Обладая свойством чувствовать, проникать, угадывать чужое настроенье, удивительная его способность! — он тотчас понял мое невысказанное недовольство, почти неосознанный упрек. Он спокойно спросил, не обиделась ли я. Я покачала головой в знак отрицания.
— Тогда позвольте на прощанье сказать вам кое-что всерьез. Вы взволнованы до чрезвычайности. По лицу и поведенью вашему, как бы вы ни держали себя в руках, я вижу точно, что с вами случилось. Вы остались одна на холодном чердаке, в мрачном склепе, темнице, пропахшей сыростью и плесенью, где, того гляди, схватишь простуду и чахотку — вам бы лучше и на миг туда не заходить, — и, верно, увидели (или вам это показалось) нечто ловко рассчитанное на то, чтоб вас поразить. Знаю, вас не испугать простыми страхами, вы не боитесь разбойников и прочее. Но думаю, страх вмешательства потусторонних сил способен совсем расстроить ваше воображенье. Успокойтесь же. Все это нервы, я вижу. Объясните же, что вы видели.
— Вы никому не скажете?
— Ни одной живой душе. Положитесь на меня, как положились бы на отца Силаса. Возможно, я даже лучший хранитель тайн, хоть не дожил покамест до седых волос.
— И смеяться не будете?
— Возможно, и посмеюсь, ради вашей же пользы. Не издевки ради. Люси, я ведь вам друг, только вы по своей робости не хотите этому поверить.
Он правда смотрел на меня дружески; странная улыбка исчезла, погасли те искорки в глазах, сгладились странные складки у губ, глаз и носа, лицо выражало участие. Я успокоилась, прониклась к нему доверием и рассказала в точности все что видела. Еще прежде я поведала ему легенду об этом доме коротая время в тот октябрьский денек, когда мы с ним скакали верхом по Bois L'Etang.

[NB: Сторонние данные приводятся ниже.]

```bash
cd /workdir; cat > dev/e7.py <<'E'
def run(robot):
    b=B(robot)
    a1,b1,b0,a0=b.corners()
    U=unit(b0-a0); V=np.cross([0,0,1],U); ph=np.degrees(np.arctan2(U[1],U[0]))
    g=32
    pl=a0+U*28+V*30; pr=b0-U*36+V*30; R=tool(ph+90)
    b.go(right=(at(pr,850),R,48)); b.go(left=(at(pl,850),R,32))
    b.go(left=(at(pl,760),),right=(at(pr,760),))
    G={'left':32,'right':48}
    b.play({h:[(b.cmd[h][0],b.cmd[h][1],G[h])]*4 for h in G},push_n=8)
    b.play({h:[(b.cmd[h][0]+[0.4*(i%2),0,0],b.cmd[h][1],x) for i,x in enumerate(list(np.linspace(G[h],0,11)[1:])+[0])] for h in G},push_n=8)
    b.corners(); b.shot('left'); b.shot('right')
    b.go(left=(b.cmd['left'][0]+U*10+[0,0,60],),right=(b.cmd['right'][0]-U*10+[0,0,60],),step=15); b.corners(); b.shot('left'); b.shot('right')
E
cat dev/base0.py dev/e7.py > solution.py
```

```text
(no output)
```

Он задумался, и тогда мы услышали шаги на лестнице — все спускались.
— Они нам не помешают? — осведомился он, недовольно оглядываясь на дверь.
— Нет, они сюда не войдут, — ответила я. Мы сидели в малой гостиной, куда мадам не заходила вечерами и где просто каким-то чудом еще не погас огонь в камине. Все прошли мимо нас в столовую.
— Ну вот, — продолжал он. — Они станут толковать о ворах, грабителях и прочее. И пусть их. Ничего им не объясняйте, не рассказывайте никому о своей монахине. Она может снова вас посетить. Не пугайтесь.
— Стало быть, вы считаете ее, — сказала я в тайном ужасе, — плодом моего воображенья? И она может нежданно-негаданно явиться снова?
— Я считаю ее обманом зренья. И боюсь, ей помогло дурное состояние вашего духа.
— Ох, доктор Джон. Неужто мне могло привидеться такое? Она была совсем как настоящая. А можно это лечить? Предотвратить?
— Лечить это надобно счастьем, предотвратить можно веселостью нрава взращивайте в себе и то и другое.
Взращивать счастье? Я не слыхивала более нелепой насмешки. И что означает подобный совет? Счастье ведь не картофель, который сажают и удобряют навозом. Оно сияет нам с небес. Оно — как божья роса, которую душа наша неким прекрасным утром вдруг пьет с чудесных трав рая.
— Взращивать счастье? — выпалила я. — А вы-то сами его взращиваете? И удается это вам?